Ich war mit meinem Essen längst fertig, und die Geräuschkulisse im Lokal und die Leute, die noch immer standen und auf freie Plätze warteten, hatten mich erschöpft. Ich verabschiedete mich von Herrn Rosowski, der mich aber schon gar nicht mehr beachtete. Er war aufgestanden, half Frau Halina, sich zu setzen, und hängte ihren Mantel über meine Stuhllehne.
Ich habe mir eine Portion Pierogi bestellt, rief er ihr ins Ohr, während ich noch neben ihnen stand.
Ach schön, rief sie zurück und rückte den Stuhl näher an den Tisch heran.
Ich zahlte vorne an der Kasse, bei derjenigen der zwei jungen Frauen, von der ich glaubte, dass sie Małgorzata hieß, und trat in die kühle Winterluft hinaus, für einen Moment geblendet von dem grellen Himmel, der sich über die Kirche und den Friedhof auf der anderen Straßenseite und über die ganze Stadt spannte. Ich brauchte einen Moment, bis ich wieder wusste, wo ich war, und ging dann los, Richtung U-Bahn-Station.

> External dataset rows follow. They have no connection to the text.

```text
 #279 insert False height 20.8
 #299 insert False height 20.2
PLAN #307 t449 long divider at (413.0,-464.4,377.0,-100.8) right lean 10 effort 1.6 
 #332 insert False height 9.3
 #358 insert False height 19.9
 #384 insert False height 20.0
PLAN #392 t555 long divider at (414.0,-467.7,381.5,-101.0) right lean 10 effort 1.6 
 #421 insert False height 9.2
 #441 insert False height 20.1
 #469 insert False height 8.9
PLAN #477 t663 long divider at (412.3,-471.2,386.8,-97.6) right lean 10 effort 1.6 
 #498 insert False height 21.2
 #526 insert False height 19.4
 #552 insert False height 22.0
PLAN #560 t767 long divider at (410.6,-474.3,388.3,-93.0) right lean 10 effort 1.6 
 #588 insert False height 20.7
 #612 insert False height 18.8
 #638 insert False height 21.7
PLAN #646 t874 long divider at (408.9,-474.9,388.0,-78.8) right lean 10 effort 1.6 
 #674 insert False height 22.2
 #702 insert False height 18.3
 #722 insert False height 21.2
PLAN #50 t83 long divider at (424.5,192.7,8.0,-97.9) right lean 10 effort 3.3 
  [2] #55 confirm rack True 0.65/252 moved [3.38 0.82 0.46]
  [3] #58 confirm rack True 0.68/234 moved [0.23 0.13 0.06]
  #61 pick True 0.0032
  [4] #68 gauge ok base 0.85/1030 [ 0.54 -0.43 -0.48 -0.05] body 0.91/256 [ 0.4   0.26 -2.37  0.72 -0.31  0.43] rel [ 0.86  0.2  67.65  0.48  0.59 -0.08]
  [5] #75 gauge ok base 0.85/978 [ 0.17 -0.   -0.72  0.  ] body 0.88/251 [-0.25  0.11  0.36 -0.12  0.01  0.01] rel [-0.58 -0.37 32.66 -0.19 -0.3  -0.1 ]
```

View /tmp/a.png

Um mich waren spazierende Familien unterwegs. An der Kreuzung hielt ein Mann auf einem Fahrrad, hinter ihm zwei Kinder mit Helmen auf kleineren Fahrrädern. Die ganze Stadt schien unterwegs zu sein, obwohl die Luft schneidend kalt war. Ich ging an der U-Bahn-Station vorbei und an den Geschäften der Urbanstraße entlang zum Kanal, ich ließ mich von der Stimmung der Leute treiben. Ich hatte wirklich das Gefühl, dass ich in der Kirche gewesen war, wie als Kind in der Familiensiedlung am Stadtrand von Opole, als ich die Geschichten über die Wunder, über die Hochzeit zu Kana, über die Königreiche der Engel und der Teufel noch geglaubt hatte.